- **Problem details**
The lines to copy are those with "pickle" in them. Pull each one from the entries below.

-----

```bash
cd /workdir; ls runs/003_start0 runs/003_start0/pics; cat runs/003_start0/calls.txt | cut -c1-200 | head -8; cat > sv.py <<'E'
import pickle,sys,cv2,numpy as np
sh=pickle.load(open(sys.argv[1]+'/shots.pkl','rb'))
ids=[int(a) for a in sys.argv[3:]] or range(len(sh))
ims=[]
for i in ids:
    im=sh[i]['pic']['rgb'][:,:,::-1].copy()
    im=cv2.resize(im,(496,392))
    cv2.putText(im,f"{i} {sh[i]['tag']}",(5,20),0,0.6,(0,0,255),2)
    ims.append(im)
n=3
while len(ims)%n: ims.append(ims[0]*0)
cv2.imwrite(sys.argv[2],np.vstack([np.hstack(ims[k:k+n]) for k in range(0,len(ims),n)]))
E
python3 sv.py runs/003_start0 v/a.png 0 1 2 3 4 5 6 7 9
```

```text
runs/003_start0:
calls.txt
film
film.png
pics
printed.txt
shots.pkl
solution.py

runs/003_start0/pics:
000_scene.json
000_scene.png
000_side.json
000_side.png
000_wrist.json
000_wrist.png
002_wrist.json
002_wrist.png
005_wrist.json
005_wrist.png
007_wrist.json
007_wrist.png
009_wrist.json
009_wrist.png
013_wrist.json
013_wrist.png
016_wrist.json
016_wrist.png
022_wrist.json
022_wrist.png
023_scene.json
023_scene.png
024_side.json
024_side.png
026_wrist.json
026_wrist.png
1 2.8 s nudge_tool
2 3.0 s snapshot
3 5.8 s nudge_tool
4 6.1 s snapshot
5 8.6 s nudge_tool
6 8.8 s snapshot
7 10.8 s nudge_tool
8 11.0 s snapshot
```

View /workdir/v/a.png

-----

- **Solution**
import pickle,sys,cv2,numpy as np
sh=pickle.load(open(sys.argv[1]+'/shots.pkl','rb'))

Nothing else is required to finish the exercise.